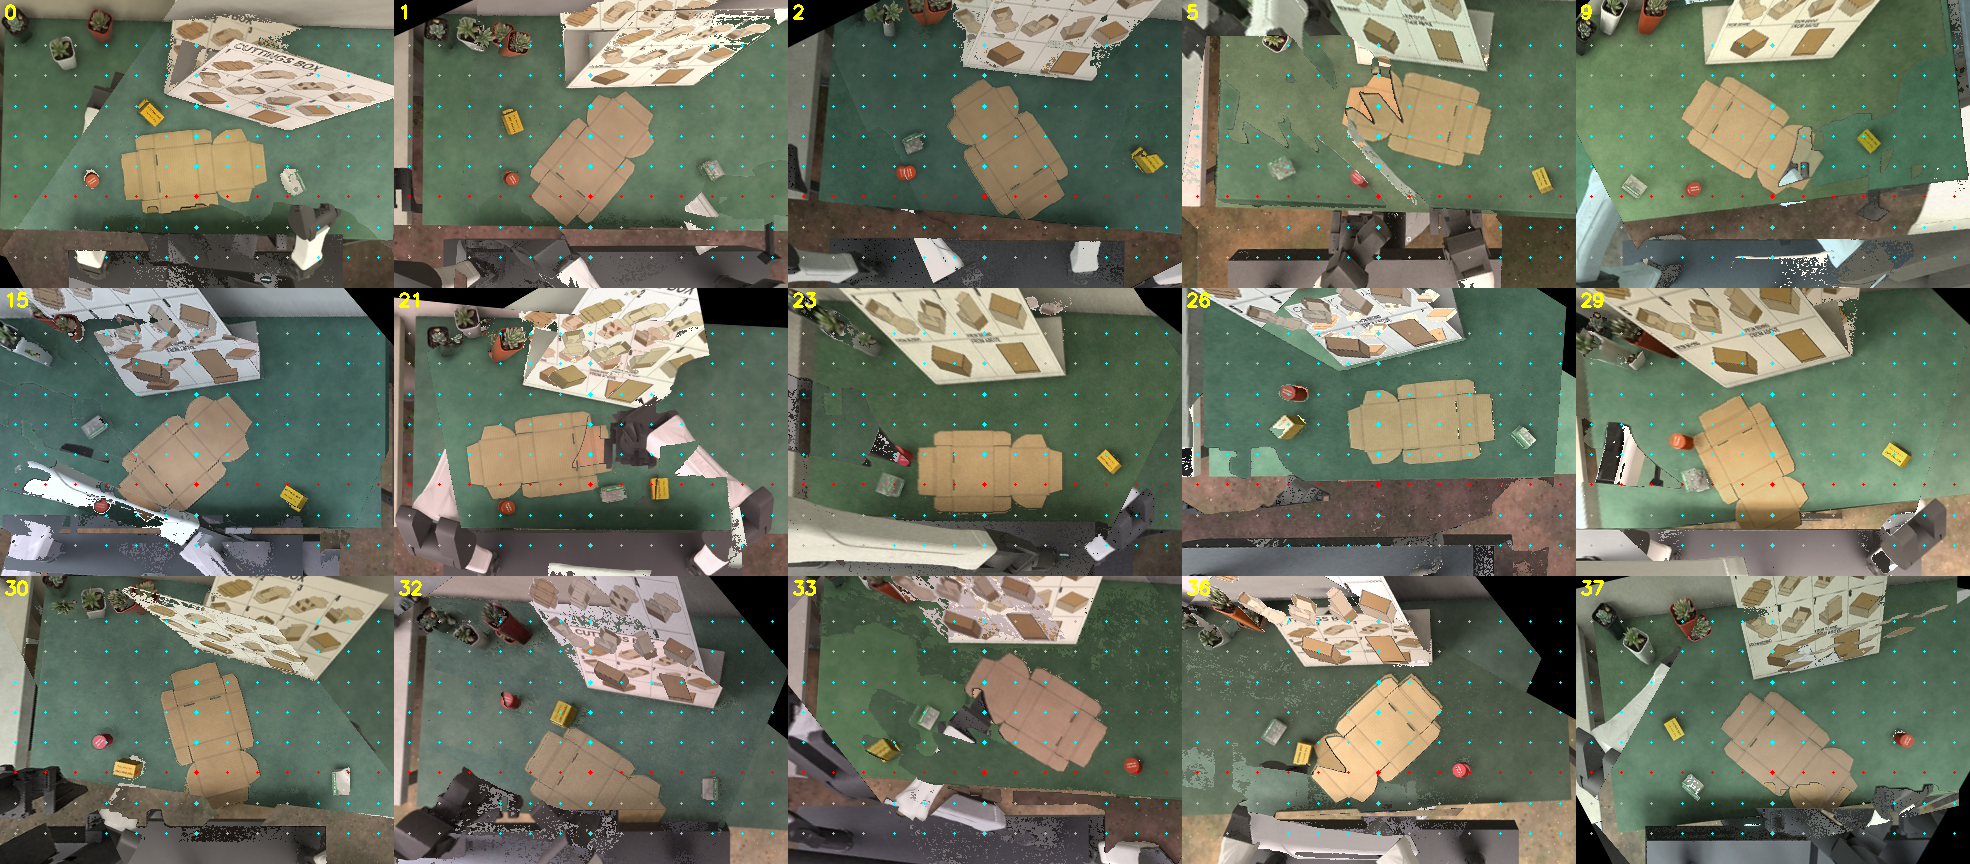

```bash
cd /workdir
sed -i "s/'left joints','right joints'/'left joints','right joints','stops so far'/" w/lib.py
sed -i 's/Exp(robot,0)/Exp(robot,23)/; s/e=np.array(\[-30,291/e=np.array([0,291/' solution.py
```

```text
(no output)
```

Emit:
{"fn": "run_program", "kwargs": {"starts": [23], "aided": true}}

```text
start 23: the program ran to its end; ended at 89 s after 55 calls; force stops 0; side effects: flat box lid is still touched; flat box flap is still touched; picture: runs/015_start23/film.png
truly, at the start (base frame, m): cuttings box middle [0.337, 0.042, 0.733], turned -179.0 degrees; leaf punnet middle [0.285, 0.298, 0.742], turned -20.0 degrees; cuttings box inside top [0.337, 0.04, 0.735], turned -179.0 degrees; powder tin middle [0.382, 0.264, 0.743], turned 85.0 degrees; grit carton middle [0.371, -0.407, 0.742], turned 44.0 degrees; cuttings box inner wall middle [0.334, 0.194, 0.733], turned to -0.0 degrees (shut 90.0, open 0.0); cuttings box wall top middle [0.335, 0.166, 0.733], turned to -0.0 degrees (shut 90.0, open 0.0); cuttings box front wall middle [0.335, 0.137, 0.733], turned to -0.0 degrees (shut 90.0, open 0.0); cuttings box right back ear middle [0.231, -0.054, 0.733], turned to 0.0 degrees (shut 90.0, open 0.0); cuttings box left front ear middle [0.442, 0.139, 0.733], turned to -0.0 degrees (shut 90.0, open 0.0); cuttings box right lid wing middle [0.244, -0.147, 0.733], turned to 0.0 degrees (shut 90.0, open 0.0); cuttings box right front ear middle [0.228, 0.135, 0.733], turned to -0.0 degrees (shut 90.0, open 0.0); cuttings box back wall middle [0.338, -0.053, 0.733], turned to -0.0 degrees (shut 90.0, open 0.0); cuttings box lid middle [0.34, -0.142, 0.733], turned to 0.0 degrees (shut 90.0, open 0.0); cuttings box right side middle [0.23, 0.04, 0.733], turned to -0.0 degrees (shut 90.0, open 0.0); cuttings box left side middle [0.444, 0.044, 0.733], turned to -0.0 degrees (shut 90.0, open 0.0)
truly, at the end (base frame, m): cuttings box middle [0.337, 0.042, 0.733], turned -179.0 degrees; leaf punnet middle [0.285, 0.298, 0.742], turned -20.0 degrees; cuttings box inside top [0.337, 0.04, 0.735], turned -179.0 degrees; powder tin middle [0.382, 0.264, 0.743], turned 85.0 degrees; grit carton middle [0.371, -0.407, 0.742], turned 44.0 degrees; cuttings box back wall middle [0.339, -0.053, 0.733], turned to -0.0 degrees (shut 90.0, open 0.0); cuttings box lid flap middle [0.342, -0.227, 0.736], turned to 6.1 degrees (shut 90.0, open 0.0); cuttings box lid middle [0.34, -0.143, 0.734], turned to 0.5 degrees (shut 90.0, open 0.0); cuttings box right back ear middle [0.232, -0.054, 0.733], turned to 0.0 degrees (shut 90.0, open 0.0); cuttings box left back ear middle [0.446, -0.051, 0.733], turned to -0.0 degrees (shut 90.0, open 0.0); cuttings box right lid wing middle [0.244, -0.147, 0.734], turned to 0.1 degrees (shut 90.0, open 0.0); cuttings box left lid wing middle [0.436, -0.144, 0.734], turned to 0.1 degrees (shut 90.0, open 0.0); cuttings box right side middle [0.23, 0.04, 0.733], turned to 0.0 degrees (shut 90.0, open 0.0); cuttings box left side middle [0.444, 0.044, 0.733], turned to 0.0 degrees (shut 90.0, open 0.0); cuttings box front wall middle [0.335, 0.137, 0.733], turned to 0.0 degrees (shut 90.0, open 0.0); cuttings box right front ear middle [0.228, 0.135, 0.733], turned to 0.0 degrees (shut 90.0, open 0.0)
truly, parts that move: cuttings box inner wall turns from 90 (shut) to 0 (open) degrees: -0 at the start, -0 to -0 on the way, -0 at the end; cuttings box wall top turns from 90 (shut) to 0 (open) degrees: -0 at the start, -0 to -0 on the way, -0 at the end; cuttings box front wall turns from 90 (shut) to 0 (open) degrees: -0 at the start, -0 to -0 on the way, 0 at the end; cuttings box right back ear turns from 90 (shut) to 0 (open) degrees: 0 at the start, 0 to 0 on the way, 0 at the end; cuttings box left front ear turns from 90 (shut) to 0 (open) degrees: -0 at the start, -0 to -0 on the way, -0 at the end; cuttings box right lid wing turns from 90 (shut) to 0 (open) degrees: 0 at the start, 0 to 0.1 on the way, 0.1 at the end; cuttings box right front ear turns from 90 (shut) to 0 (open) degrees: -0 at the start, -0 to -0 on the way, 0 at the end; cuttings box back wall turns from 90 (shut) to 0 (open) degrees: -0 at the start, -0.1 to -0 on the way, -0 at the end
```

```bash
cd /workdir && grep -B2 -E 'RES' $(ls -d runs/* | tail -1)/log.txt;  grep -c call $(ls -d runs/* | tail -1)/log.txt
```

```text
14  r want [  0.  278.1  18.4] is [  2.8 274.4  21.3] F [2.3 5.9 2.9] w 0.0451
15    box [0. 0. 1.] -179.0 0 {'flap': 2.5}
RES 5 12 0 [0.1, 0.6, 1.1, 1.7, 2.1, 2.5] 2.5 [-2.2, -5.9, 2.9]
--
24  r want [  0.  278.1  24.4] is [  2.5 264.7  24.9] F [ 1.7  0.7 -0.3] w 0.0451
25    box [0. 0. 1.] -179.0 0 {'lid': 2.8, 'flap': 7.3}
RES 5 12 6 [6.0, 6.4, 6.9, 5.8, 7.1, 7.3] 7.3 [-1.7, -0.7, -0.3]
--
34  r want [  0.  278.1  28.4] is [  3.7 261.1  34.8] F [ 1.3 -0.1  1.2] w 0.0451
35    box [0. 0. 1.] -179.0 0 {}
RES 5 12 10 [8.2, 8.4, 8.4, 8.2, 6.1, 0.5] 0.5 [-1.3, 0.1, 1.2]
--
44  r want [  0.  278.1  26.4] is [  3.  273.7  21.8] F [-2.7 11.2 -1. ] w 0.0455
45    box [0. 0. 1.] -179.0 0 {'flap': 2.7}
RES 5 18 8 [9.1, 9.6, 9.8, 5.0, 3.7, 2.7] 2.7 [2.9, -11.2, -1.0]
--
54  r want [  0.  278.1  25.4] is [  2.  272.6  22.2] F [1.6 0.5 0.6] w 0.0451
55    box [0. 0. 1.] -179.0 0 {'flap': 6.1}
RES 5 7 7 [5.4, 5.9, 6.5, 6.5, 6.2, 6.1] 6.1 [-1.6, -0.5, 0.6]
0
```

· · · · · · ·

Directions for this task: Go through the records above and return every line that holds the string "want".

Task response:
14  r want [  0.  278.1  18.4] is [  2.8 274.4  21.3] F [2.3 5.9 2.9] w 0.0451
24  r want [  0.  278.1  24.4] is [  2.5 264.7  24.9] F [ 1.7  0.7 -0.3] w 0.0451
34  r want [  0.  278.1  28.4] is [  3.7 261.1  34.8] F [ 1.3 -0.1  1.2] w 0.0451
44  r want [  0.  278.1  26.4] is [  3.  273.7  21.8] F [-2.7 11.2 -1. ] w 0.0455
54  r want [  0.  278.1  25.4] is [  2.  272.6  22.2] F [1.6 0.5 0.6] w 0.0451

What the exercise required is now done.